The Chinese head tax blues: Apologies s.v.p.


All will agree that an apology for the Chinese immigrant head tax was long overdue as an attempt to rectify mistakes from the past. Cindy Drukier is right on the mark when she highlights the NCCC/CPP connection in this whole ordeal. It seems that every media that reported on this story failed to mention the punch line--including the Western Standard!

Epoch Times Cindy Drukier reports: The rub that's galvanizing the Chinese-Canadian community is that the deal was negotiated with a single organization, the National Chinese Canadian Congress (NCCC). The NCCC does not represent any head tax payers, nor does it have a track record on rights issues. Many Chinese-Canadians also dislike its close ties with the Chinese Communist Party. (full report)

How fair is it? Is this just the tip of the iceberg--time for more apologies perhaps? Absolutely!

Barbara Yaffe, Vancouver Sun offers her viewpoint:

More than 80,000 paid the tax; 20 remain alive. Why should it take so long to resolve such blatant injustices experienced by so many different ethnic groups?

Late last week representatives of the Jewish community were appropriately calling for a federal memorial to another despicable event in Canadian history -- the 1939 turning away of more than 900 desperate Jewish refugees on the ship St. Louis. Passengers were forced to return to Germany where they are believed to have perished. (full report)

From the GungHaggisFatChoy blog, Todd Wong looks at the big picture and comments:

"If the government uses ill-gotten money because of racism for it's own purposes...is it right for the government to profit from racism? What is the amount of $500 with accrued interest from 1903 to 2006? If the Government was to charge the equivalent of the head tax amounts today... people would be outraged. The Martin government removed the $1000 immigrant landing fee, because it was seen as prohibitive for new immigrants. What would the equivalant racist head tax be if it was charged today?"

From the Chair of the National Conservative Caucus, Rahim Jaffer MP for Edmonton Strathcona wrote:

...On Thursday June 22, 2006 on behalf of the Government of Canada, the Prime Minister apologized in the House of Commons for the implementation of the Head Tax. The Government also announced its intention to offer symbolic individual payments of $20,000 to living Chinese Head Tax payers and living spouses of deceased payers.

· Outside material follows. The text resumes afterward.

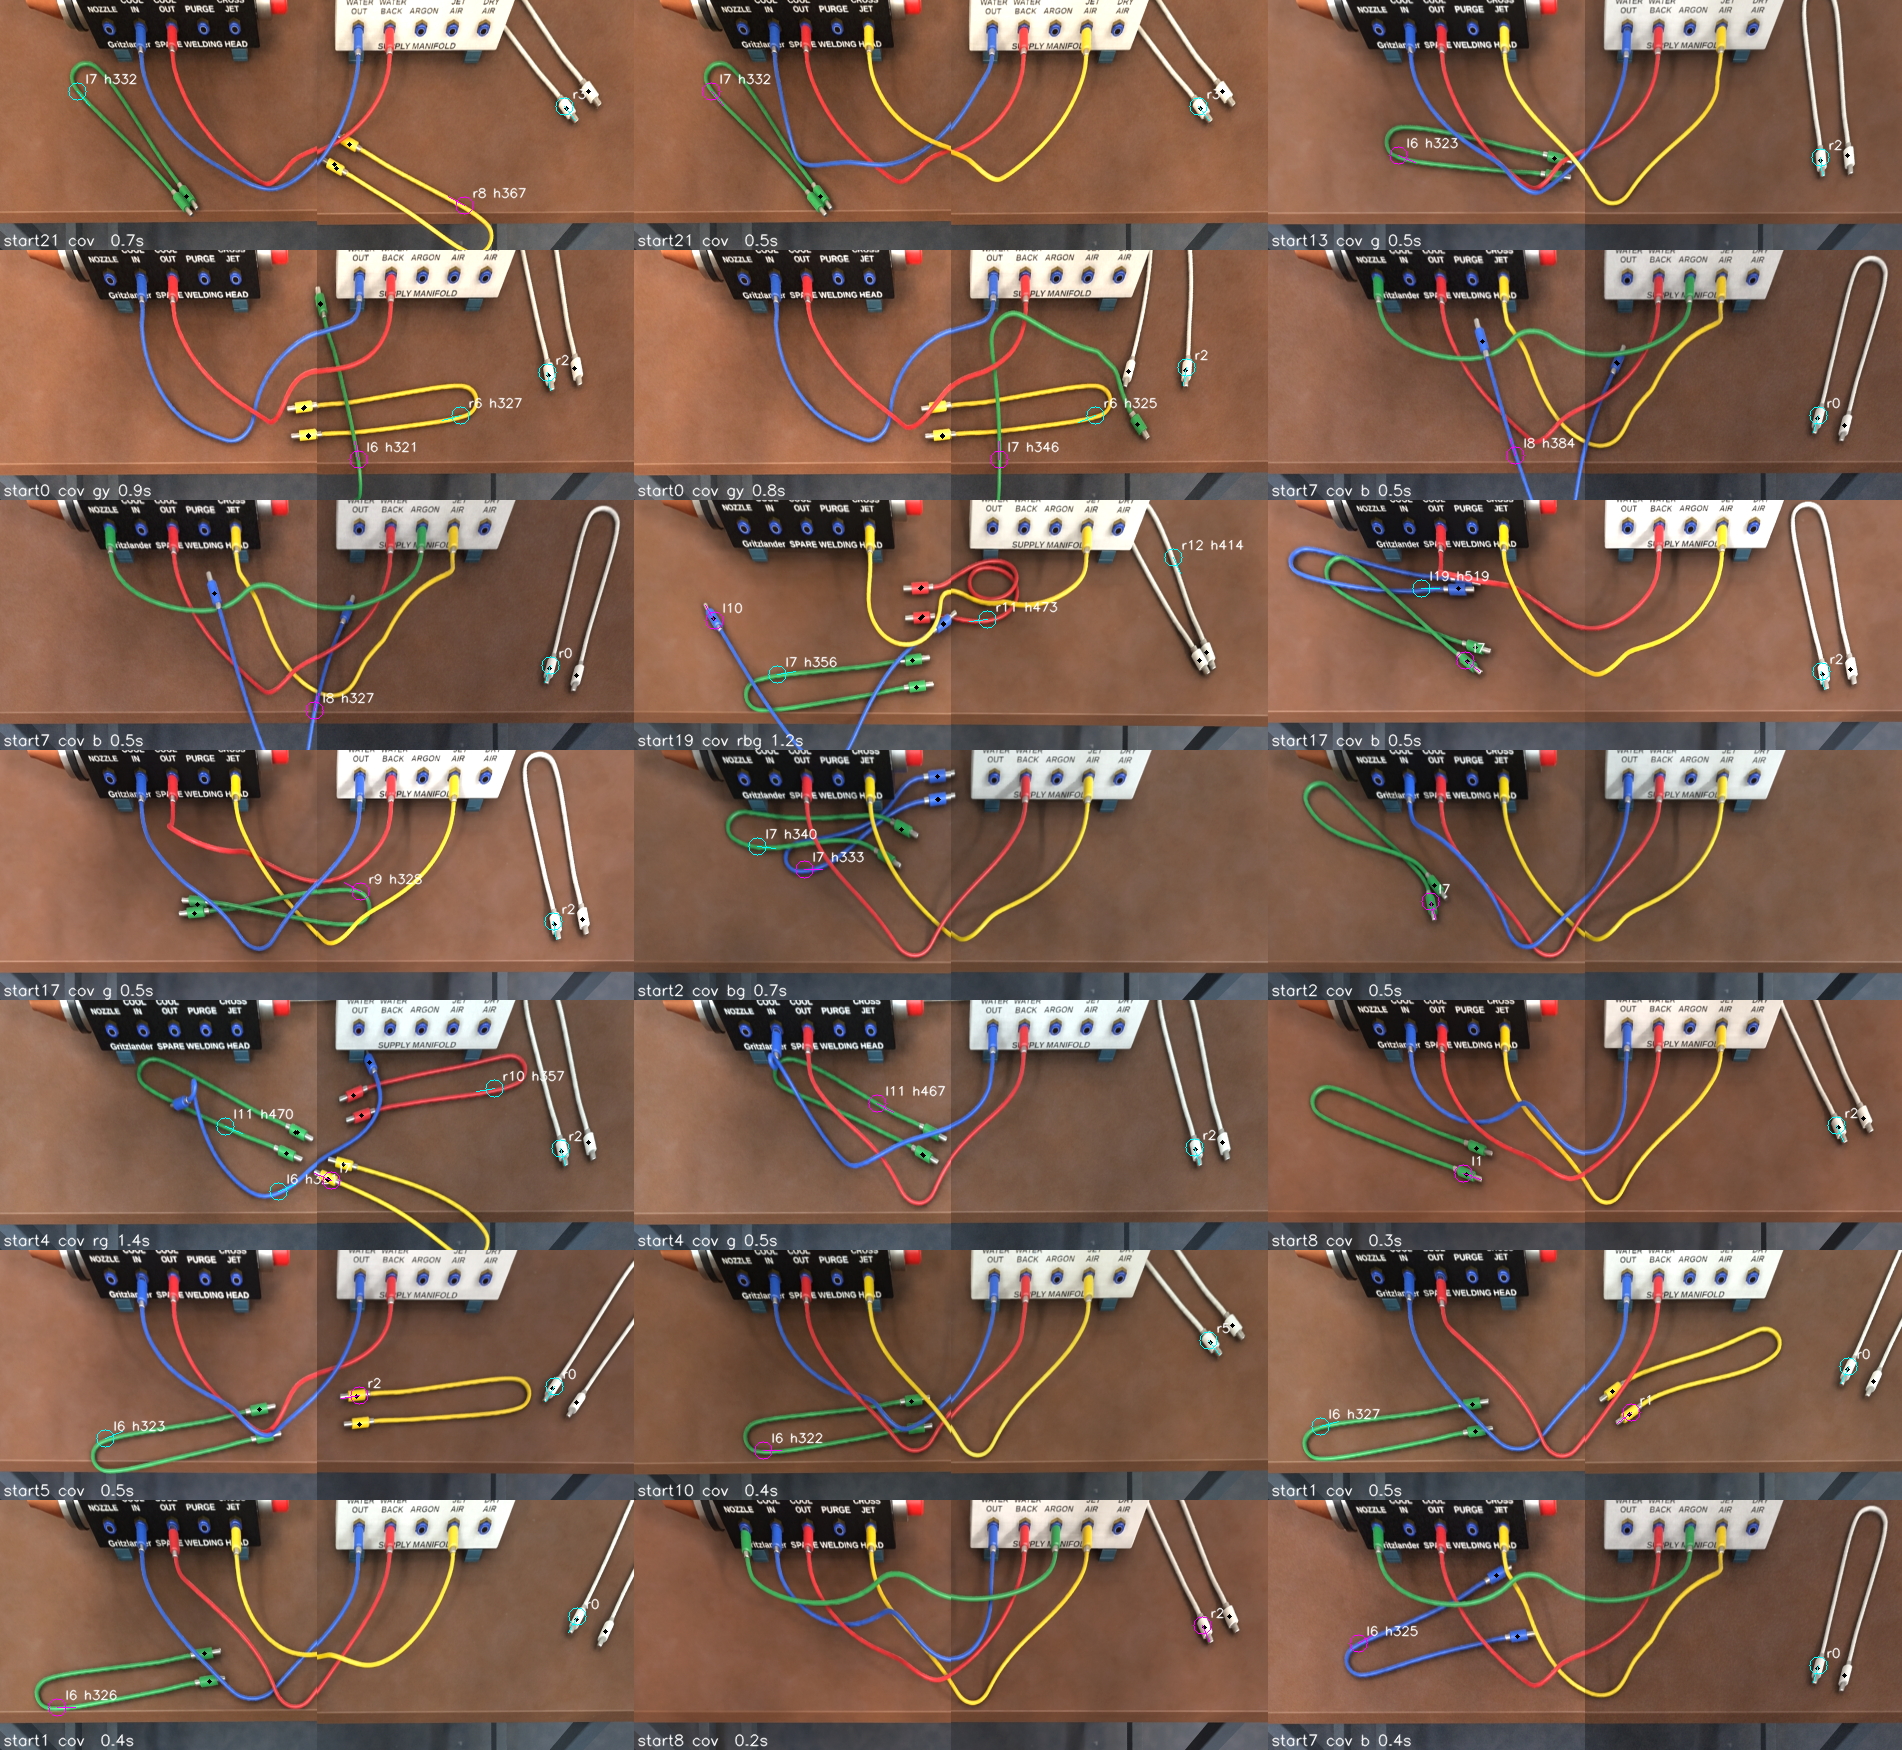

The Government will also be establishing a $24-million community historical recognition program to provide grant and contribution funding for community projects linked to wartime measures and immigration restrictions and a $10-million national historical recognition program to fund federal initiatives, developed in partnership with other stakeholders. The specifics of each initiative (symbolic payments, community programs and national recognition programs) are being finalized, and implementation is anticipated to begin in Fall of 2006. Information on eligibility, verification and the application process will be made available once finalized...

Vancouver Sun: Head tax: The right thing to do, the fair thing to do by Daphne Bramham "Apologizing to Chinese-Canadians and paying redress for racist policies goes a long way toward squaring the books"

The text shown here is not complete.